CF returns 2.0% total yield, led by a 1.95% dividend.
Yield, cadence, and growth quality
How much per-share support comes from repurchases
| Year | Div / Share | YoY Grw | BB Yield | Total Yield |
|---|---|---|---|---|
| 2026 | $1.00 | — | — | — |
| 2025 | $2.00 | 0.0% | 0.0% | 2.6% |
| 2024 | $2.00 | +25.0% | 9.8% | 12.1% |
| 2023 | $1.60 | +6.7% | 3.8% | 5.8% |
| 2022 | $1.50 | +25.0% | 7.7% | 9.5% |
Common questions answered from live analyst data and company financials.
CF Industries Holdings, Inc. (CF) is rated Buy by Wall Street analysts as of 2026. Of 41 analysts covering the stock, 20 rate it Buy or Strong Buy, 15 rate it Hold, and 6 rate it Sell or Strong Sell. The consensus 12-month price target is $112, implying +8.7% from the current price of $103. The bear case scenario is $102 and the bull case is $213.
The Wall Street consensus price target for CF is $112 based on 41 analyst estimates. The high-end target is $145 (+40.9% from today), and the low-end target is $72 (-30.0%).

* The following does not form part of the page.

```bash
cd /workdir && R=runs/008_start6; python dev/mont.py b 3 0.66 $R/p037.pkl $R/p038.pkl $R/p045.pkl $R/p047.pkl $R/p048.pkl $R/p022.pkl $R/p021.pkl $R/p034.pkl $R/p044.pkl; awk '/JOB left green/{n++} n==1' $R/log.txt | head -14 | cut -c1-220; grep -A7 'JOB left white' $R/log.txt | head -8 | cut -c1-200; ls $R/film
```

The base case model target is $162.
CF trades at 6.0x times forward earnings. The stock currently trades at a discount to the broader market. Based on current multiples versus the peer group, the relative model signals cheap versus peers. Whether the stock is over or undervalued ultimately depends on whether consensus earnings estimates are achievable.

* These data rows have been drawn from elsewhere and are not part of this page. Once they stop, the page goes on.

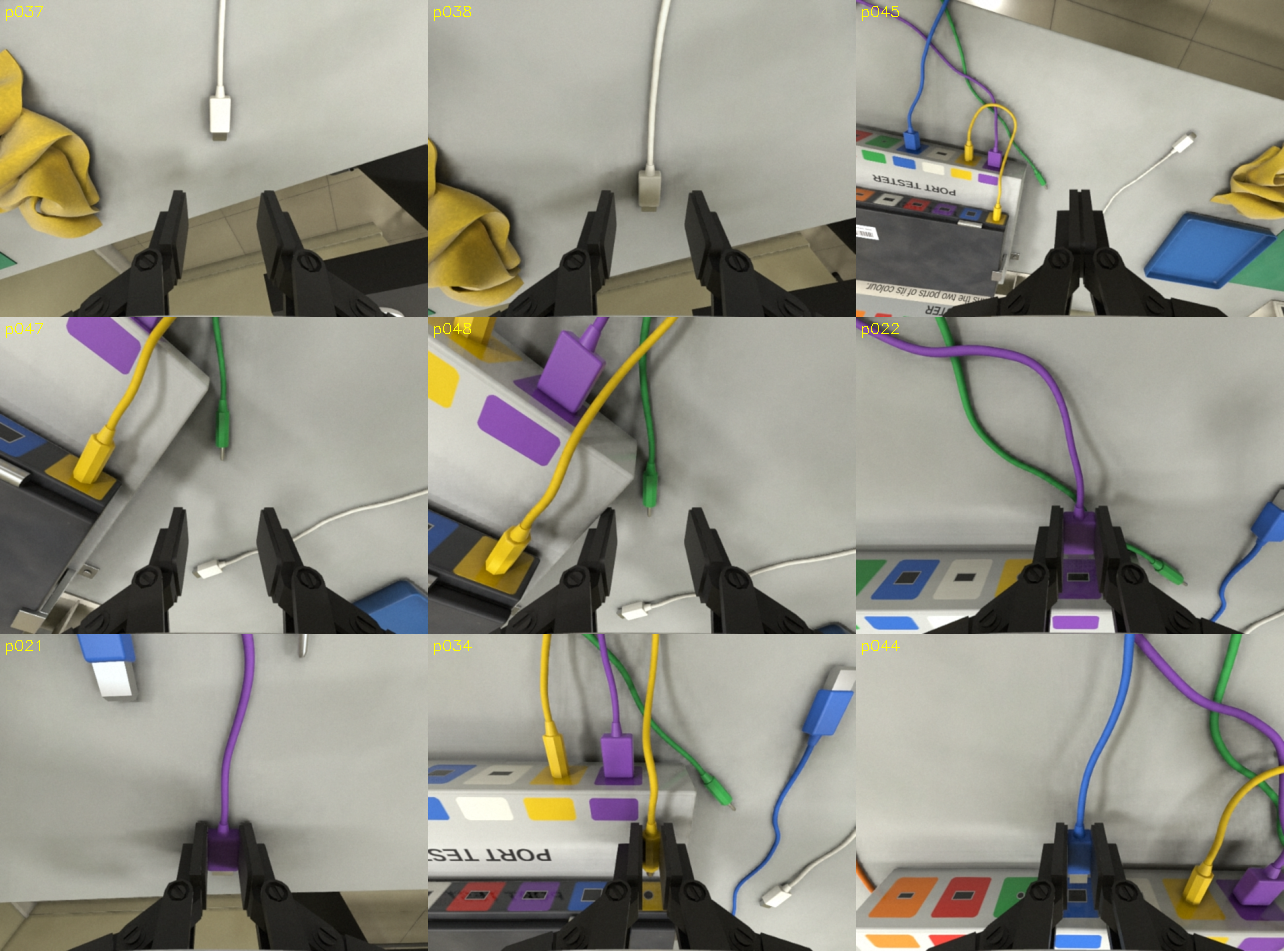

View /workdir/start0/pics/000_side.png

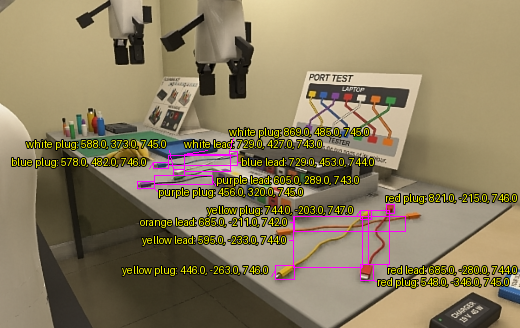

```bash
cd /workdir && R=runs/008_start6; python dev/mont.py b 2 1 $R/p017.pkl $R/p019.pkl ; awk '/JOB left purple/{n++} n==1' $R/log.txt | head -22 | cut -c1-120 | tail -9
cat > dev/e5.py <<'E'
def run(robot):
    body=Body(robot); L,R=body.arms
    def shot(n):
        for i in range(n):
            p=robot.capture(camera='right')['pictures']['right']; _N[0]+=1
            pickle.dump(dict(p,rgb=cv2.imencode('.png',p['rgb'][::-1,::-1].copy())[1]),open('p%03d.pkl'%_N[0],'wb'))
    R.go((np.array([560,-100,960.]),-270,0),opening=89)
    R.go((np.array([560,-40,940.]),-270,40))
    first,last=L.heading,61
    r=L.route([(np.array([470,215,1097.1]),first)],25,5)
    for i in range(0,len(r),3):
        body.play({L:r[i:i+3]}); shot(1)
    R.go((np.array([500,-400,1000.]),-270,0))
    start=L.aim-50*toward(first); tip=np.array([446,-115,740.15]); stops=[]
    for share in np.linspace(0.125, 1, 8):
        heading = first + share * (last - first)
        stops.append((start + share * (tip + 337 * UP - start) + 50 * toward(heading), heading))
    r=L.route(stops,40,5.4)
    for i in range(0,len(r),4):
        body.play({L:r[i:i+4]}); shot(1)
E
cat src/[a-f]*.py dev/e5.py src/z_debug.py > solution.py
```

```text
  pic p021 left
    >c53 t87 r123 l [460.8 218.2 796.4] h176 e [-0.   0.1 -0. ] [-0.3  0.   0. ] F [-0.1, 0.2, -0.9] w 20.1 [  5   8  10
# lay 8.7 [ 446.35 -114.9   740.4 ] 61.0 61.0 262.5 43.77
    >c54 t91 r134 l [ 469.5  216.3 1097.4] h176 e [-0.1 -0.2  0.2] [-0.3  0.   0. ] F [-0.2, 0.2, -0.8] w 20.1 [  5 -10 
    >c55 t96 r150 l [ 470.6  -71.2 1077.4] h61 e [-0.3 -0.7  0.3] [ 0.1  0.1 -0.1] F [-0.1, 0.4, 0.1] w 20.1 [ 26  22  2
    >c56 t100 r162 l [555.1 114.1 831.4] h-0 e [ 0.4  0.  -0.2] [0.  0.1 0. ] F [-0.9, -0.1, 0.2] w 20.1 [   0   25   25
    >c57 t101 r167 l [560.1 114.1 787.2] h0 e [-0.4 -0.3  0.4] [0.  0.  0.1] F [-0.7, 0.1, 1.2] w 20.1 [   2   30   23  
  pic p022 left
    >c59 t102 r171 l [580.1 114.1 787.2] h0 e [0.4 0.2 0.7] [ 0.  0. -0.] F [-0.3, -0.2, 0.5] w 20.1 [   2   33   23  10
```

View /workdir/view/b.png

The primary risks for CF in 2026 are: (1) Regulatory & Credit Risk — Fitch Ratings' 'BBB' rating reflects stable but moderate credit risk, with potential vulnerability to economic downturns or operational setbacks. (2) Operational Risks — Disclosure of 22 risk factors in earnings report highlights broad operational challenges, including market volatility and execution risks. (3) Insider Selling — Recent Form 144 filing indicates scheduled sale of shares by insiders, potentially signaling lack of confidence in near-term performance. Each factor has the potential to pressure earnings or compress the stock's valuation multiple.

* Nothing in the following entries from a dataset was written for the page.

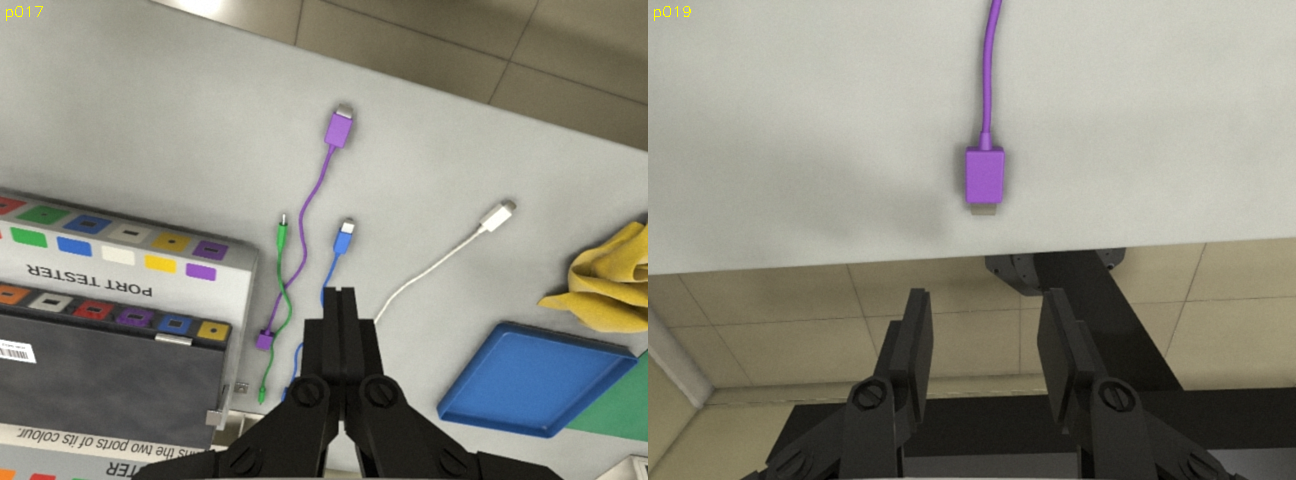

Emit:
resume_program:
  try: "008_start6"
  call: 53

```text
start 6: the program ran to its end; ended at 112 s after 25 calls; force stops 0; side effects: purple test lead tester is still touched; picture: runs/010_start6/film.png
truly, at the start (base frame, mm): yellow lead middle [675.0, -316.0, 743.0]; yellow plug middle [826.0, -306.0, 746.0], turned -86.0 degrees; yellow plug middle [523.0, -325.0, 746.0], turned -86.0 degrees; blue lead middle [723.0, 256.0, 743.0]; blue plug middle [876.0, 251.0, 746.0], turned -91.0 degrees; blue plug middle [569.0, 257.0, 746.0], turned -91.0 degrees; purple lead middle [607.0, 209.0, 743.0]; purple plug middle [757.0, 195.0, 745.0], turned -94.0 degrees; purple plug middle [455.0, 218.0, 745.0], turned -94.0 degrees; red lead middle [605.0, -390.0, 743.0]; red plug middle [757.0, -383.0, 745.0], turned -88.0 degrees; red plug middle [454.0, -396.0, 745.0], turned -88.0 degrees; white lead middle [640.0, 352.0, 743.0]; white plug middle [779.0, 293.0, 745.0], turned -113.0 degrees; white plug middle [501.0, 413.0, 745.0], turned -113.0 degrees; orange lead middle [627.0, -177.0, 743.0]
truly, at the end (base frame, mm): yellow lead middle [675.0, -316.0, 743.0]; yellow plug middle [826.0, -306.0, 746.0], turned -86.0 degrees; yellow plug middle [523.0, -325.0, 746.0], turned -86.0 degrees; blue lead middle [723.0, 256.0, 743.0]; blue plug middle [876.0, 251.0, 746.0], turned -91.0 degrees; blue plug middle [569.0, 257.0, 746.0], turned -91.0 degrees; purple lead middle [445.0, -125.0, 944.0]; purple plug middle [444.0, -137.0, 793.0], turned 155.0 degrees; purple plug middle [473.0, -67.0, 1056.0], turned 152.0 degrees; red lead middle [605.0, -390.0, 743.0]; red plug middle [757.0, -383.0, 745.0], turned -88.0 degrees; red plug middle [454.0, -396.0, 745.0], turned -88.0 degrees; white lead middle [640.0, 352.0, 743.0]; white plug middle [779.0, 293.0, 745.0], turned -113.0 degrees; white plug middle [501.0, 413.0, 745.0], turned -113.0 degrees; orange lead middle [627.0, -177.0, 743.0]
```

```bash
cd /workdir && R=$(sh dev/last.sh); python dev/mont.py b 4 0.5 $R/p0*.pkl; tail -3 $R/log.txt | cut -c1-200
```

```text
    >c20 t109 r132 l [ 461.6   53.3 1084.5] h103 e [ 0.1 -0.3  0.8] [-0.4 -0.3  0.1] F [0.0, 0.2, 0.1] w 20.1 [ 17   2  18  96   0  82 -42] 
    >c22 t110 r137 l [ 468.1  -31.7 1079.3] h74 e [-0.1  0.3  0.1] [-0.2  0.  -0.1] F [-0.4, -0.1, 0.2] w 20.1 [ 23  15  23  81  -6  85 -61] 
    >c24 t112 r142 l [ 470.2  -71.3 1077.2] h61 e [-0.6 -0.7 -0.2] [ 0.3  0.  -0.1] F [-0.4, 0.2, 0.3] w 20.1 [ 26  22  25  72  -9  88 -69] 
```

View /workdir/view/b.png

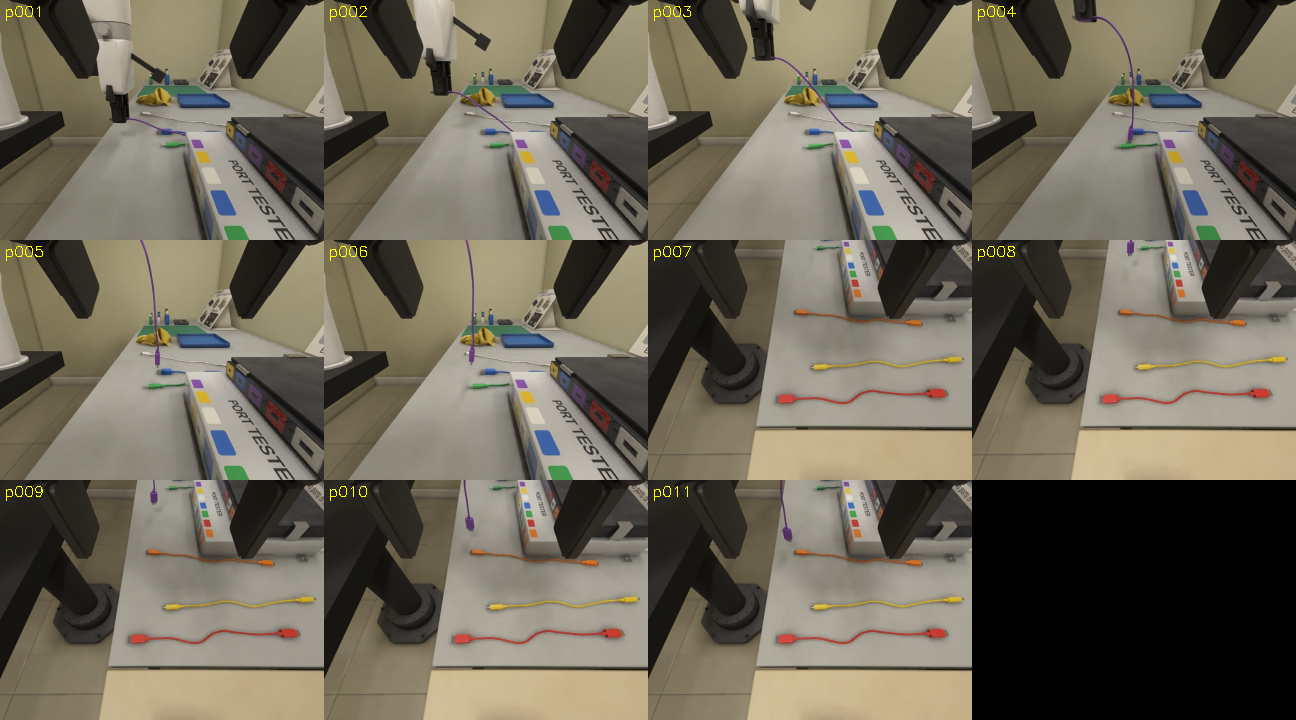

Analyst consensus estimates CF will report consensus revenue of $8.1B (+9.8% year-over-year) and EPS of $13.43 (+18.0% year-over-year) for the upcoming fiscal year. The following year, analysts project $8.5B in revenue.
CF Industries Holdings, Inc. is expected to report its next earnings on approximately 2026-08-05. Consensus expects EPS of $5.60 and revenue of $2.4B. Over recent quarters, CF has beaten EPS estimates 75% of the time.
CF Industries Holdings, Inc. (CF) generated $1.6B in free cash flow over the trailing twelve months — a free cash flow margin of 21.9%. CF returns capital to shareholders through dividends (2.0% yield) and share repurchases ($0 TTM).